In article , John Phillips
wrote:
[snip]

I agree that in the case of a coupling capacitor the ideal design drops
a negligible *signal* voltage across it. The article and its test are
of dubious relevance there.


However, consider the case of a single-pole RC filter. In the pass-band
substantially the full signal voltage appears across the capacitor.


Yes. Three cases had occurred to me after continuing to think about this:

1) Something like a Baxandall arrangement when the tone was set well away
from 'flat' sic. Here quite noticable ac levels could appear across some
of the caps without being cancelled in effect by that on another cap.
Although in most control amps in my experience this would be or the order
of a volt or less - far less than the 70v RMs used in the page we were
discussing.

2) 'Miller' shunt caps between the base and collector (or equivalents for
other types of device) as used in some designs across the output devices.
Here the voltage swings seen by the caps could be almost 'rail to rail'.
Hence they could easily be 70v RMS in some cases. However the cap values
would normally be small, and within a loop, and shunted by the device
(whose own capacitance may be far more nonlinear!) I doubt anyone would be
using an electrolytic for this! I've never noticed such a design giving
noticable distortion from this, but it is something I would avoid applying
anyway, so have not investigated it.

3) The C of the series RC of a 'Zobel'. As (2) this could see rail-to-rail
ac. However this should be gripped fairly tightly by the output impedance
of the amp, so although it may ask the power amp to deliver a nonlinear
current through the Zobel, it should have little effect on the output as
seen by the loudspeakers.

There are other examples like the C of an input LP RC roll-off filter to
prevent an amp being driven into slewing. However in most cases like this
I'd expect the level of the ac to be well below 70v RMS.

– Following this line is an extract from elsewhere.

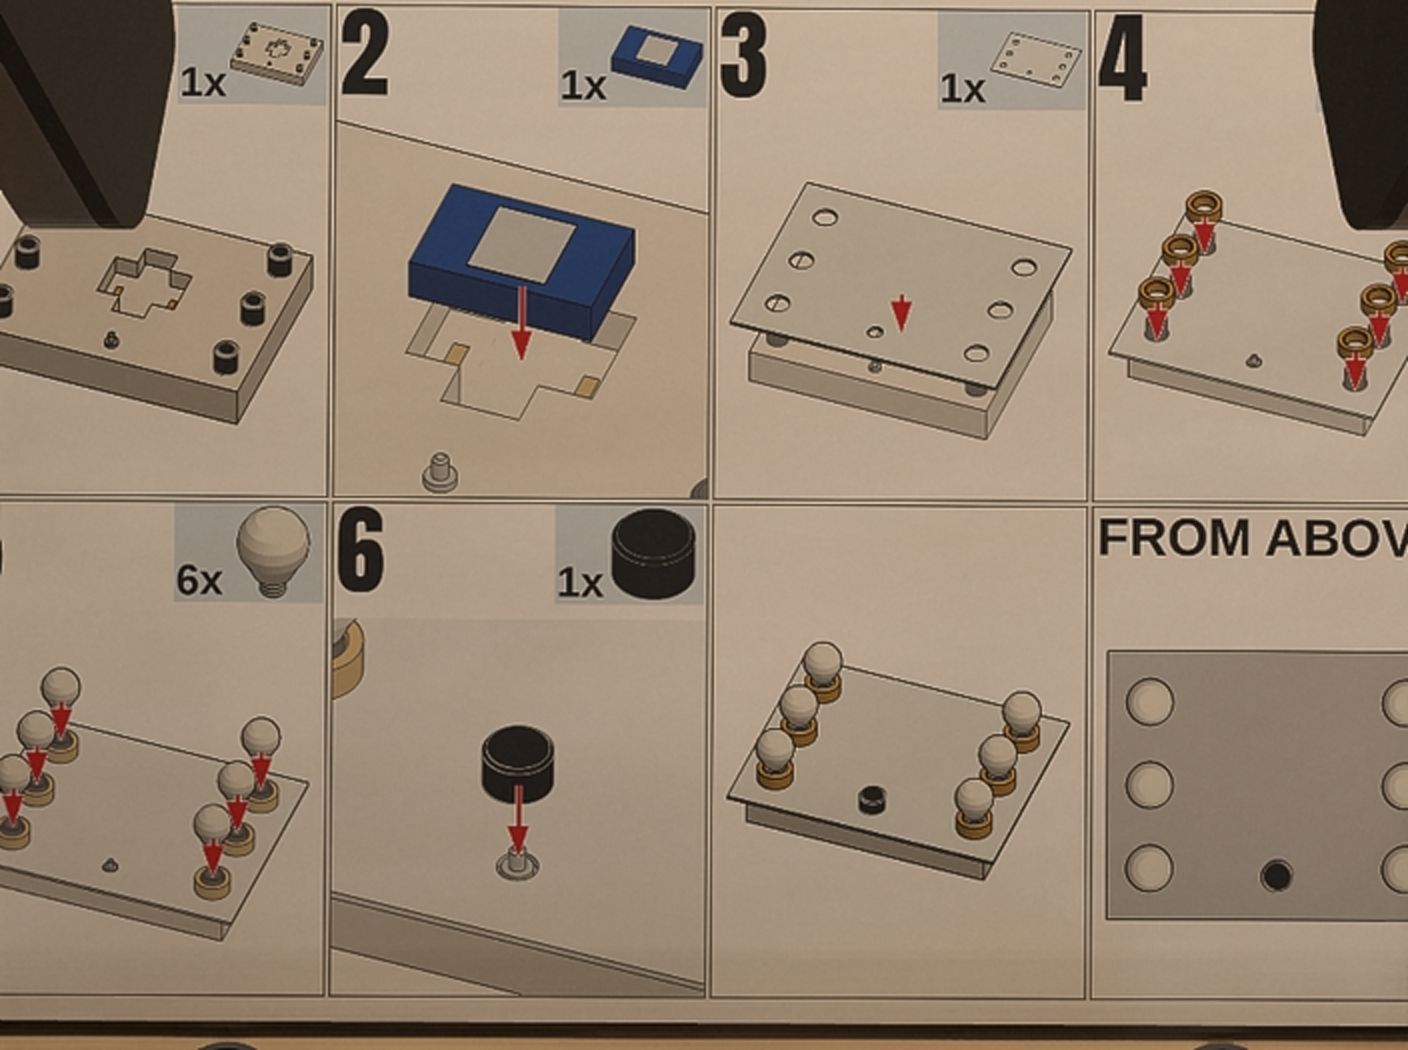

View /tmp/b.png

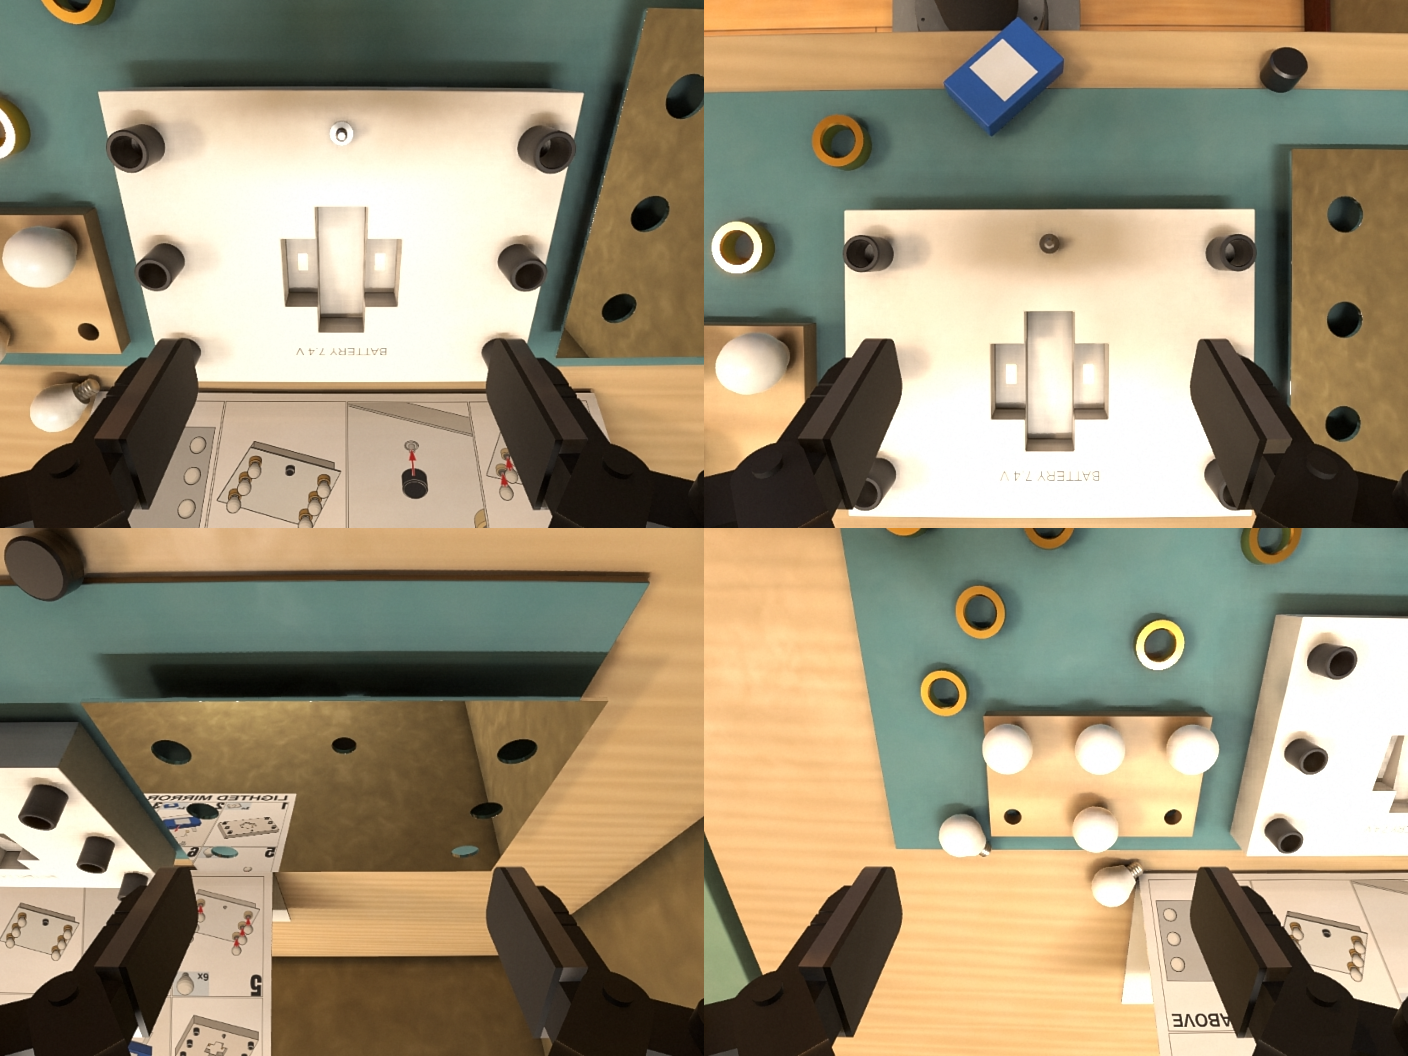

So I suspect there can be relevance in measuring capacitor non-linearity
with significant AC signal level.


Yes. That was why I was asking in an earlier posting for some examples to
see if there were any. I haven't really encountered any that seem
comparable and relevant, but for all I know they may exist, e.g. in some
valve designs. The above all occurred to me as 'in principle' areas where
an effect might show, but in each case I've never seen/heard anything
significant as a result in practice.

I am not sure if in a valve amplifier this may happen inter-stage with
the sort of signal level the article uses for the test, though. As an
input RC filter the signal voltage across the capacitor will be somewhat
smaller than that used.


Yes. In a twin-rail amp using SS devices I tend to expect caps to only
appear in a few places like an input dc block, or the block on the feedback
to reduce the dc gain. In these places the ac levels seen in normal use
should be generally relatively tiny.